Here, Colquhoun’s visionary interpretations of Neolithic monuments are shown alongside depictions of plant growth and eruptive forces. These reflect her interest in natural cycles of energy as elements of the universe’s wider spiritual system.
From the 1940s to the 1970s, Colquhoun explored the concept of the ‘tesseract’, a four-dimensional cube. The artist believed that this theoretical shape could provide access to alternative planes of experience. Colquhoun’s studies led to the expression of divine energies through diagrams, colours and abstract shapes.
In her later career, Colquhoun adapted her automatic practices using new materials. From the mid-1960s, she used an unconscious process of dripping enamel paint to make landscape paintings. Many of these later works depict erupting volcanoes, which in alchemy symbolise a state of magical transformation. In the late-1970s, Colquhoun used the same dripped enamel technique for her visionary tarot deck. This abstract spiritual aid exemplifies Colquhoun’s fusion of artistic and magical practices.
In 1988, Ithell Colquhoun died of heart failure at the Menwinnion Country House Hotel, Lamorna. She was 81. She bequeathed the contents of her studio to the National Trust and her occult works to Tate. In 2019, most of Colquhoun’s works and archive materials were transferred from the National Trust to Tate, bringing together the world’s largest collection of the mystic artist, writer and occultist.
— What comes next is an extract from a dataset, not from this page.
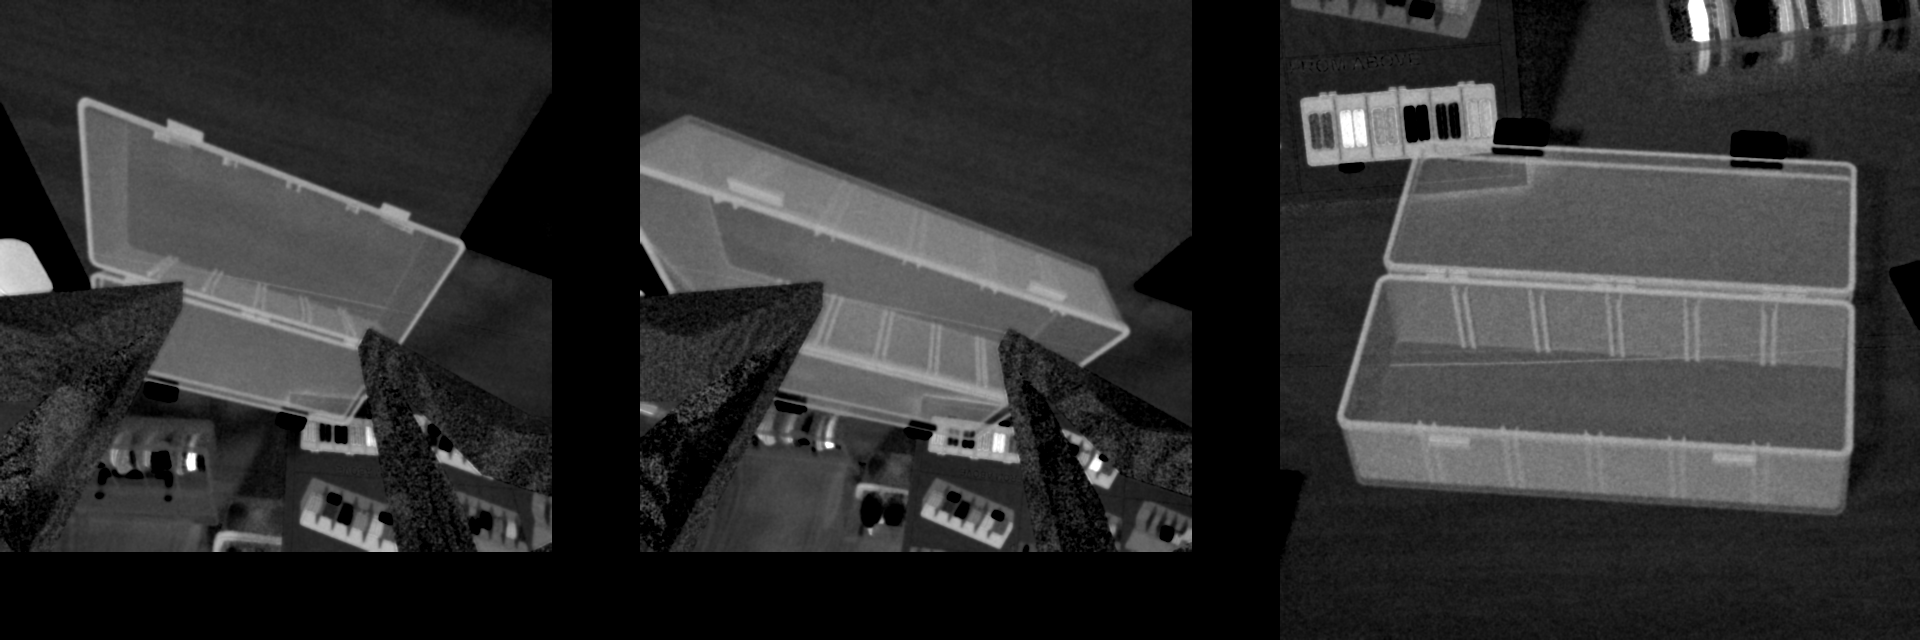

In 1977, Colquhoun produced designs for a set of tarot cards. Tarot decks date back to mid-fifteenth century Europe and are typically used for fortune telling and playing certain games. They usually include 78 pictorial cards divided into the Major Arcana (trump cards) and Minor Arcana (four suits). Some occultists mistakenly thought that the tarot emerged from ancient Egypt. Colquhoun rejected the common spelling, believing ‘Taro’ was a truer reflection of these supposed origins.
Colquhoun’s deck is unique, featuring no pictured figures or symbols. Instead, the artist used dripped enamel paint to create abstract compositions. Rather than providing direct instruction, Colquhoun designed her deck as a meditative tool and spiritual aid. Her cards combine the spontaneity of surrealist automatism with the Golden Dawn’s interpretation of colour theories from Jewish mysticism.
The full deck was exhibited at the Newlyn Art Gallery in 1977. In her 1978 essay ‘Taro as Colour’, Colquhoun recalled: ‘After I had completed the pack, I saw some slides showing nebulae in outer space and the birth of stars. These recalled my designs and confirmed my conviction of their cosmographic function’.